After the publication of the SAFE study results, another Cochrane meta-analysis confirmed that volume therapy with albumin compared with crystalloids did not affect mortality in a heterogeneous group of ICU patients; however, the possibility of an albumin-related mortality increase was still suggested for a selected group of patients with hypoalbuminemia [40].
Therefore, a post hoc analysis of SAFE determined whether the outcomes were influenced by baseline serum albumin concentration [41]. Data on baseline serum albumin concentration were available for 6045 patients; overall 2451 (40.6%) patients had a baseline serum albumin concentration of 25 g/L or less, and 3594 (59.4%) patients had a baseline serum albumin concentration of more than 25 g/L. Patients in the low baseline albumin concentration group were older, more likely to be admitted to the ICU after surgery, more likely to have severe sepsis or acute respiratory distress syndrome, and less likely to have had TBI. After adjusting for baseline risk factors for death, a baseline serum albumin concentration of 25 g/L or less was independently associated with the risk of death. The outcomes of resuscitation with albumin and saline were similar irrespective of the patients’ baseline serum albumin concentration. The results of this post hoc analysis confirmed that the administration of IV albumin is safe not only in heterogeneous ICU patients but also in ICU patients with hypoalbuminemia. Not only survival, but also secondary endpoints were similar in the two treatment groups with baseline serum albumin concentration of 25 g/L or less, including length of stay in the ICU, length of hospital stay, duration of mechanical ventilation, and duration of kidney replacement therapy [41].

3.1.3. Effect of Baseline Serum Albumin Concentration on Ratios of the Volume of Albumin to the Volume of Saline Administered

Overall, in SAFE, a ratio during the first four days of approximately 1:1.4 was observed of the volume of albumin to the volume of saline administered [22]. Considering the volumes of study fluid used for hemodynamic stabilization in this double-blind pragmatic study, a significant difference between 4% albumin and 0.9% saline was observed mainly in the first ICU days (Table S1). In the patient group with baseline serum albumin concentration of 25 g/L or less, 4359 mL of IV saline and 2937 mL of IV albumin were administered as study fluids in the first seven ICU days (difference, 1422 mL); in the patient group with serum albumin of more than 25 g/L, these volumes were 3138 mL and 2661 mL, respectively (difference, 477 mL).
The ratios of saline to albumin were not reported in the post hoc publication on the role of baseline hypoalbuminemia in SAFE and are therefore shown here. The mean resuscitation fluid volumes administered per day for the first seven days by the treatment group and baseline serum albumin concentration given in Ref. [41], as shown in Table S1, were used to calculate saline-to-albumin ratios. The mean saline-to-albumin ratio for days 1–7 was significantly higher in the group of patients with a baseline serum albumin concentration of 25 g/L or less than in the patient group with a serum albumin level of more than 25 g/L (Mann–Whitney U test n = 7, mean ± SD = 1.45 ± 0.211 vs. 1.05 ± 0.214, p = 0.007) (Figure 4). These data strongly suggest that the volume effects of IV albumin are likely to be stronger in hypoalbuminemia than in normal serum albumin levels.
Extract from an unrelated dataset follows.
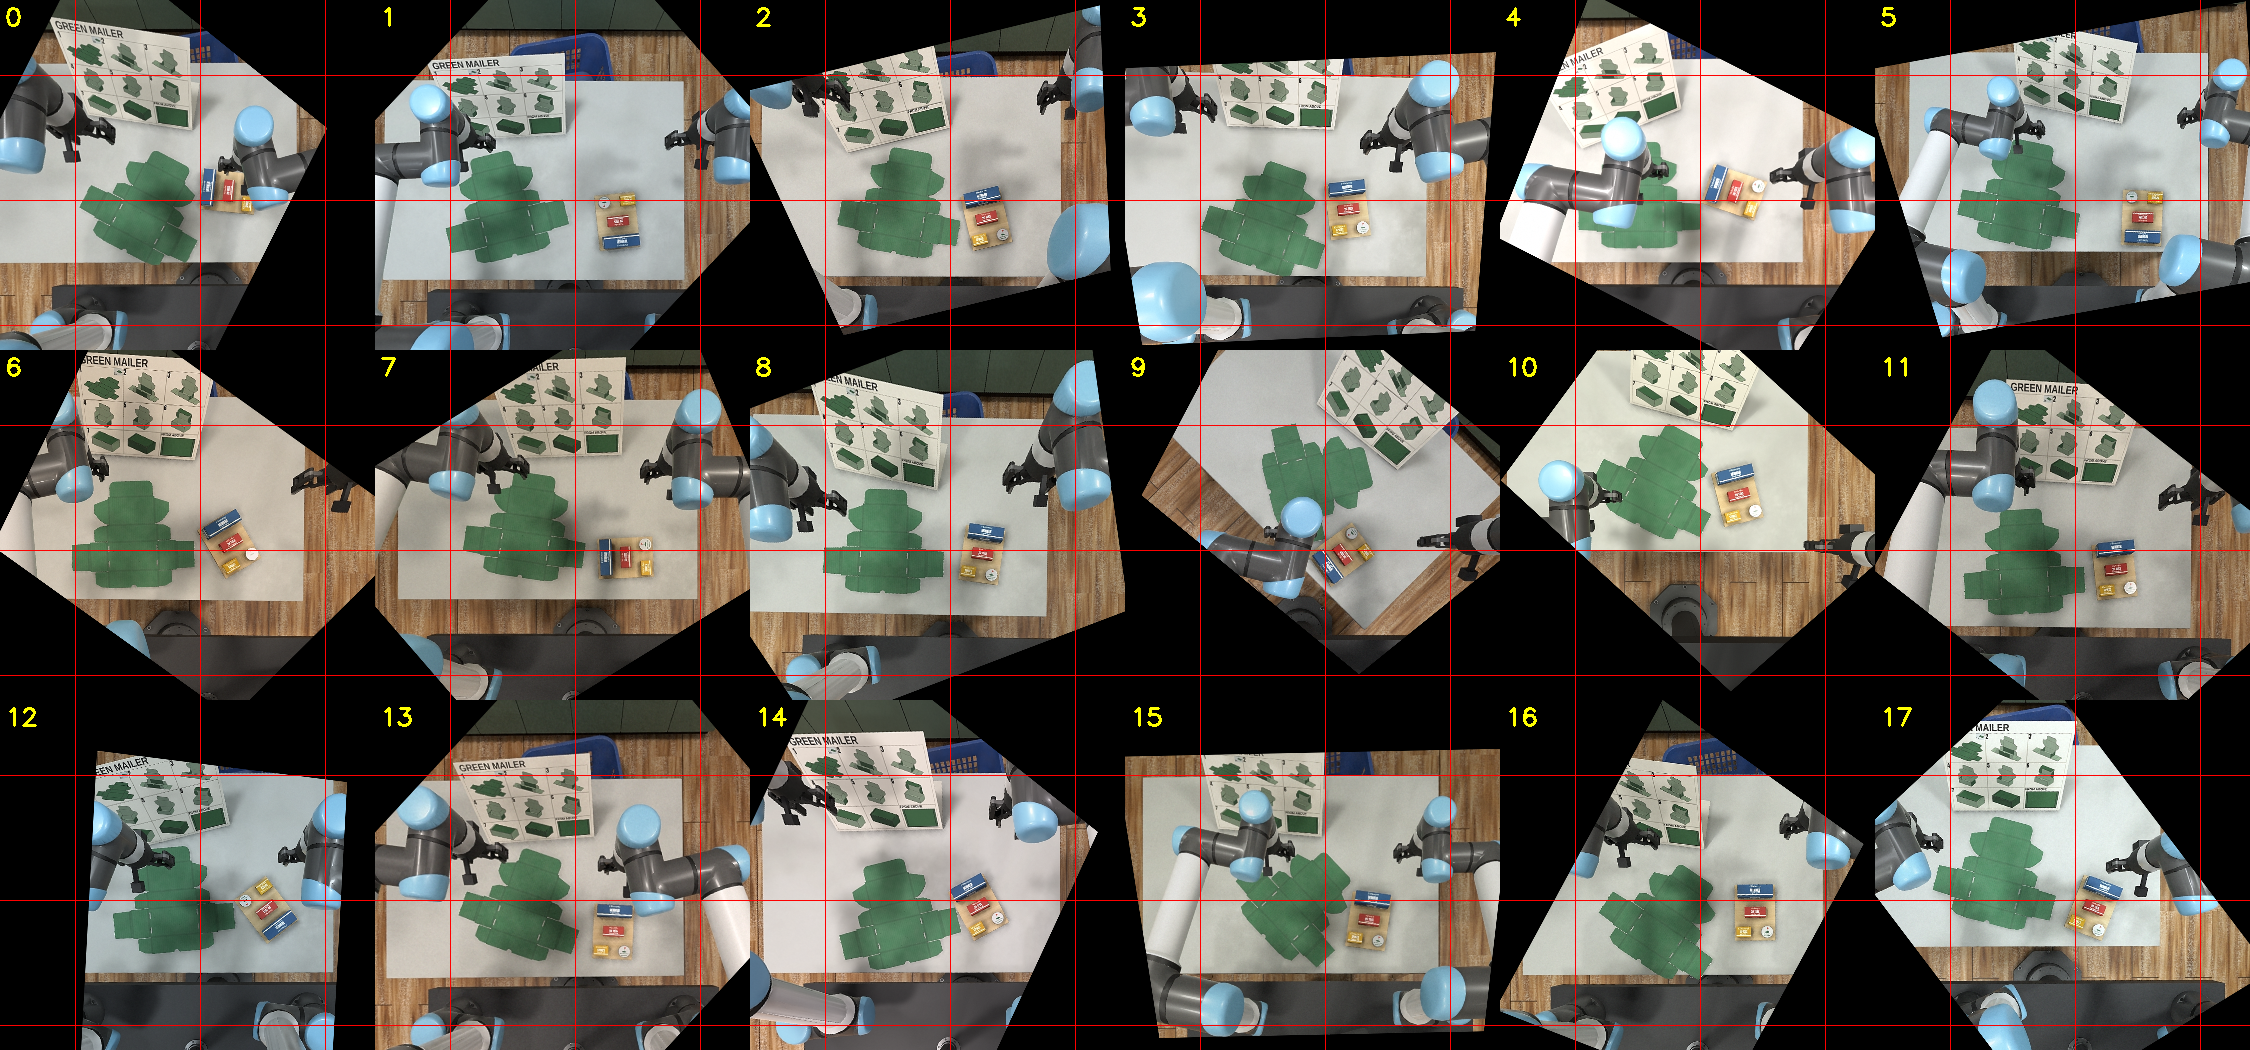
3.2. Volume of Resuscitation Fluid in Randomized Controlled Trials on IV Albumin of Critically Ill Patients with Hypoalbuminemia

In an early ICU study by Dubois et al. [42], as part of their standard fluid management, patients randomized to the albumin group received 300 mL of 20% IV albumin on day 1 and 200 mL on subsequent days, provided that their serum albumin concentration was lower than 31 g/L; the control group patients received no albumin. Baseline serum albumin concentrations (mean ± standard deviation) in the albumin and control groups were 23.7± 3.7 and 23.2 ± 4.4 g/L, respectively; albumin serum levels did not change in the control group but increased rapidly in the albumin group from day 1 to 7. The mean daily fluid gain was almost three times higher in the control group than in the albumin group (1679 ± 1156 mL vs. 658 ± 1101 mL), although the use of diuretics was identical in both groups [42].
Against the background of plausible potential biomechanisms in sepsis [30] and the possible beneficial effect of IV albumin use in the SAFE study on a predefined subgroup of patients with sepsis [43], the ‘Albumin Replacement in Patients with Severe Sepsis or Septic Shock’ (ALBIOS) study investigated whether a systematic correction of decreased serum albumin levels with the use of IV 20% albumin affects the survival of patients with severe sepsis and septic shock [44]. Baseline serum albumin concentrations in the albumin and crystalloid groups were 24.1 ± 6.3 and 24.2 ± 6.2 g/L, respectively. Overall, the correction of low serum albumin levels had no effect on the survival of patients with severe sepsis or septic shock. Only a post hoc analysis suggested that the mortality of the non-stratified subgroup of patients with septic shock may be successfully improved, and this hypothesis is currently being prospectively studied in another RCT [45]. During the first seven days in ALBIOS, the median cumulative net fluid balance was significantly lower in the albumin group than in the crystalloid group (347 mL [interquartile range, −3266 to 4042] vs. 1220 mL [interquartile range, −2767 to 5034]) and the time to suspension of vasopressor or inotropic agent administration was shorter in the albumin group than in the crystalloid group [44].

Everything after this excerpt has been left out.